Thursday, January 20, 2005

Speaking of el Bush

Some guy took a snapshot of Jenna Bush giving a hard-rock Satan sign at the inauguration yesterday and turned it into a t-shirt on Cafepress. I wouldn't buy one, but it's pretty funny.

(If I'm being honest with myself, I didn't actually laugh when I saw this shirt. I just thought "ha, that's funny" and decided to put it on my blog.)
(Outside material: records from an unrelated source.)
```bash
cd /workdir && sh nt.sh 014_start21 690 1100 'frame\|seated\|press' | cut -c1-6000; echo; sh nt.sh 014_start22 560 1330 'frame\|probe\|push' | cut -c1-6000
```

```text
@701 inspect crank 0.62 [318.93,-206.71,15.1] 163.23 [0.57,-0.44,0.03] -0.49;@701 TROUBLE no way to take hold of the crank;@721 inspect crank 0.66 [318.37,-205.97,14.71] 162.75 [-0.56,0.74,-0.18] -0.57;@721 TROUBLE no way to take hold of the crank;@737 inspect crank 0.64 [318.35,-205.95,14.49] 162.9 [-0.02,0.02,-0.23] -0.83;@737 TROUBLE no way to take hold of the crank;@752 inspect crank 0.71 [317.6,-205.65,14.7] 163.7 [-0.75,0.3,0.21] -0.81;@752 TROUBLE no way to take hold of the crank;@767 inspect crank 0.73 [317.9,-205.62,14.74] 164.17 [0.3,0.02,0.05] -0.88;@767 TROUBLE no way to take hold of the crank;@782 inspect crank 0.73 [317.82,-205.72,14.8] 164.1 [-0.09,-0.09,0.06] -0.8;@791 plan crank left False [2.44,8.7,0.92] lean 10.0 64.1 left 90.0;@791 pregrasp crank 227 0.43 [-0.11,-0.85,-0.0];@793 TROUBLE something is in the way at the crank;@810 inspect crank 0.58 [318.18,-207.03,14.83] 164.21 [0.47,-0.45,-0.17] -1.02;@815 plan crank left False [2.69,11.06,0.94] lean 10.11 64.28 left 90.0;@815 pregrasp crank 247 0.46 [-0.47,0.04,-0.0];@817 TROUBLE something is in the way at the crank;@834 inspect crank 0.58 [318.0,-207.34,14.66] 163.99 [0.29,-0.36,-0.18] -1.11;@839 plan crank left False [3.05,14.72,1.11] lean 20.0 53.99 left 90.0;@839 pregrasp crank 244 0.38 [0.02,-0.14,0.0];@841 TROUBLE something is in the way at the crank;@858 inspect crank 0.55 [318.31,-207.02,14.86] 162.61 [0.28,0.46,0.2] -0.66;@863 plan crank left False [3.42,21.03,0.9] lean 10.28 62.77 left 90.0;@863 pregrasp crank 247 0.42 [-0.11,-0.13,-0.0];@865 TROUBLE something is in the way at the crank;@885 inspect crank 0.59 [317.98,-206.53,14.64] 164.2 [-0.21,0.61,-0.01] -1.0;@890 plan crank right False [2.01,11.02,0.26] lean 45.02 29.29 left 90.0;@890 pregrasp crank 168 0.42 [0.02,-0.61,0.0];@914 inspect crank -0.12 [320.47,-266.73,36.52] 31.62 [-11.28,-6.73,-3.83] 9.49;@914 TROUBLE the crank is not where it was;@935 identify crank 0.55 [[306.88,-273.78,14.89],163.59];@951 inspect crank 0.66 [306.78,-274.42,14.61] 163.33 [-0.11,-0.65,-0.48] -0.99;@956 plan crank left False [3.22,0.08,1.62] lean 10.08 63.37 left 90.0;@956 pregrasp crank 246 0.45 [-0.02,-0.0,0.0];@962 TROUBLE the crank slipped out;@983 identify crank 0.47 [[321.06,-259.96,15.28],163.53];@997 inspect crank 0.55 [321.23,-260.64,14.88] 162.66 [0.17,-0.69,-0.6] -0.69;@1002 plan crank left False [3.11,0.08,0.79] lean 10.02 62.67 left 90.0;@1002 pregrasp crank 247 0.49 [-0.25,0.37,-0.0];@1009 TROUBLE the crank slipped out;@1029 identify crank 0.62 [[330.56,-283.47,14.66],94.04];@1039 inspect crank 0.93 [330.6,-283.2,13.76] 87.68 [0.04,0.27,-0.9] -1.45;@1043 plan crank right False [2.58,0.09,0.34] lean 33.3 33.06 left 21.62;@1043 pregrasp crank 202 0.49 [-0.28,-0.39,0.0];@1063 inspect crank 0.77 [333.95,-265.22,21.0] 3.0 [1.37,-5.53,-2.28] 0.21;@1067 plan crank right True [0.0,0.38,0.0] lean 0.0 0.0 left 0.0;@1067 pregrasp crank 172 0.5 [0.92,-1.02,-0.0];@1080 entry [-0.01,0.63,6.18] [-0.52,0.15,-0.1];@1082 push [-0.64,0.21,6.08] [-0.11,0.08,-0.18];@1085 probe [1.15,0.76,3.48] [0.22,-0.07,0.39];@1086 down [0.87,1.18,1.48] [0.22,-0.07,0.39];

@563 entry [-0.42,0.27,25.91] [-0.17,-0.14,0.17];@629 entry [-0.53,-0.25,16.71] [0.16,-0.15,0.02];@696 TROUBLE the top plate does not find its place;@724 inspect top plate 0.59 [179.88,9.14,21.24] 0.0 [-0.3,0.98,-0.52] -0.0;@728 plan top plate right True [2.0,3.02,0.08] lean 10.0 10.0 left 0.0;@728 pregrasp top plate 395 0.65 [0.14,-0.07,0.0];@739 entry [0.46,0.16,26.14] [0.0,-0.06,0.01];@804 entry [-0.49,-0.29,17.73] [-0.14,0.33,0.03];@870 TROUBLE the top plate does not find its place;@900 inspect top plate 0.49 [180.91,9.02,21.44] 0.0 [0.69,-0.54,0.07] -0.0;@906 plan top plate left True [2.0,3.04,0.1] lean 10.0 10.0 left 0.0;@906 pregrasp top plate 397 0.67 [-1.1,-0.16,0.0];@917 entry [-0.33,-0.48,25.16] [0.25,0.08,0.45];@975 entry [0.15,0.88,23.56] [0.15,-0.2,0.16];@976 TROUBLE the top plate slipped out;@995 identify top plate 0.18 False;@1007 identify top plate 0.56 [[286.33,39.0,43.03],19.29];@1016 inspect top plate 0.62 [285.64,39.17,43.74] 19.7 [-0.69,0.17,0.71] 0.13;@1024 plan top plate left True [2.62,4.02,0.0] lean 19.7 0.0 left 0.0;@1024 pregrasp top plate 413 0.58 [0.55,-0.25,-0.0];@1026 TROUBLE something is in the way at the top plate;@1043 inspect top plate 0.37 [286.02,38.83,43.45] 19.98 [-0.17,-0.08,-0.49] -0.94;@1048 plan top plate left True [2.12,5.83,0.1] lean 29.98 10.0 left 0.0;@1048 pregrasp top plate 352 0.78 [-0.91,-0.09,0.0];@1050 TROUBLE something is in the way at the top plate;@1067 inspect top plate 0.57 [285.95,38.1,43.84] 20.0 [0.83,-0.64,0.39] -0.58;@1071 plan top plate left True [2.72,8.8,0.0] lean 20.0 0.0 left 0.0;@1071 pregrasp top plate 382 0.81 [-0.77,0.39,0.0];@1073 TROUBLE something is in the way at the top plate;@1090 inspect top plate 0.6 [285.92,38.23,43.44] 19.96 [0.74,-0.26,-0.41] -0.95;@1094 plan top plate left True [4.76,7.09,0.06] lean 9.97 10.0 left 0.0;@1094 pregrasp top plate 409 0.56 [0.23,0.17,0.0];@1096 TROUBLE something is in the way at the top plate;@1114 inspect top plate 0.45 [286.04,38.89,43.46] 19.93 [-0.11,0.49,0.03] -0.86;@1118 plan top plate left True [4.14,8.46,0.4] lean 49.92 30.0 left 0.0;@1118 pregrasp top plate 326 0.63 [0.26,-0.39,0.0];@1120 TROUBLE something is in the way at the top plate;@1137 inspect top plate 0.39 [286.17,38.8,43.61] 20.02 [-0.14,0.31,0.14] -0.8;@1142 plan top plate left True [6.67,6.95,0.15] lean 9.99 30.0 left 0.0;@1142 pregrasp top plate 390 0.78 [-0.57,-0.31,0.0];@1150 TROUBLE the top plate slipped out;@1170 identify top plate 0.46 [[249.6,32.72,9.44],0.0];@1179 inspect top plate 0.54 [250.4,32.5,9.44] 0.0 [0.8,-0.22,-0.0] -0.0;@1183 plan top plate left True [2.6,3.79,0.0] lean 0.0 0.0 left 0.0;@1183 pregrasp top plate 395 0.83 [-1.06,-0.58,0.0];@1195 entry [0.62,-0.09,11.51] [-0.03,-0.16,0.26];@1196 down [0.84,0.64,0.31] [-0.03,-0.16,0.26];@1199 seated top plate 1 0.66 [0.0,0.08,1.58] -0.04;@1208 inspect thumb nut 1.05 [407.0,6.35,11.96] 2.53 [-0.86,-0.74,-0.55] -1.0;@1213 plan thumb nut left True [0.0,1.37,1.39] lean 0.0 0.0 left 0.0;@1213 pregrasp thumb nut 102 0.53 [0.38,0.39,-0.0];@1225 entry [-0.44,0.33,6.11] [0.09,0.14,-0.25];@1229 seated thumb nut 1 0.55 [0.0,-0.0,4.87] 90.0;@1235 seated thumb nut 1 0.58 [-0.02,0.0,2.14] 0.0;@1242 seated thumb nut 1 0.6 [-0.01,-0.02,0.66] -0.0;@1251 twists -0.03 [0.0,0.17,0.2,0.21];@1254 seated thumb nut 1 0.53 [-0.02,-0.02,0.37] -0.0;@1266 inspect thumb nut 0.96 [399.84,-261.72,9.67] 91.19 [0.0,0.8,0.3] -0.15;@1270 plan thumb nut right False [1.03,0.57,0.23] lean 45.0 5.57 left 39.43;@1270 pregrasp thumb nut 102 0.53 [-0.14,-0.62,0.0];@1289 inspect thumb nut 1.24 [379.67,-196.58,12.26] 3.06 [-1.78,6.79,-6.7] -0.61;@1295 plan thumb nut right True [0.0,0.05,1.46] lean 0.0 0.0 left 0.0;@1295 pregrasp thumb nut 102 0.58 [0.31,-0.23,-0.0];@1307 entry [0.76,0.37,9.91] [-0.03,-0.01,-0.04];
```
Also, all the bands and musical acts who performed at the inauguration suck, without exception. Same thing goes for any inauguration, really, but especially this one. And David Spade sucks. He just isn't funny. But you already knew that, right?

Bush in Numbers

There's a great post on another blog with some stats about Bush's first four years in le Maison Blanc. They're skewed toward the economic end of things (I'd really like to see some numbers on the environment, such as air pollution indexes, acres of federal land opened to logging and drilling, and so on), but this is almost as good. It's not super dramatic, but the figures range from mild to major decline, not to mention the body count in Iraq. Thanks for voting for Bush again, Colorado! (OK, not that it would've made a huge difference, but...)

Tuesday, January 18, 2005

Diploma Mills and Distance Education

Distance ed is fine if your only goal is to learn for the sake of learning, but in no way does it pass for the rigorous training required for work in any professional or academic discipline. The hoops you jump through in academia ensure that initiates have a firm enough knowledge to translate their knowledge into real-world situations. Diploma mills, at best, teach only a basic grasp of theory and cannot teach the kind of mastery one needs a teacher-student interaction to ensure. At their worst, as in this case of fraud in the federal government, they issue fake diplomas from fake schools.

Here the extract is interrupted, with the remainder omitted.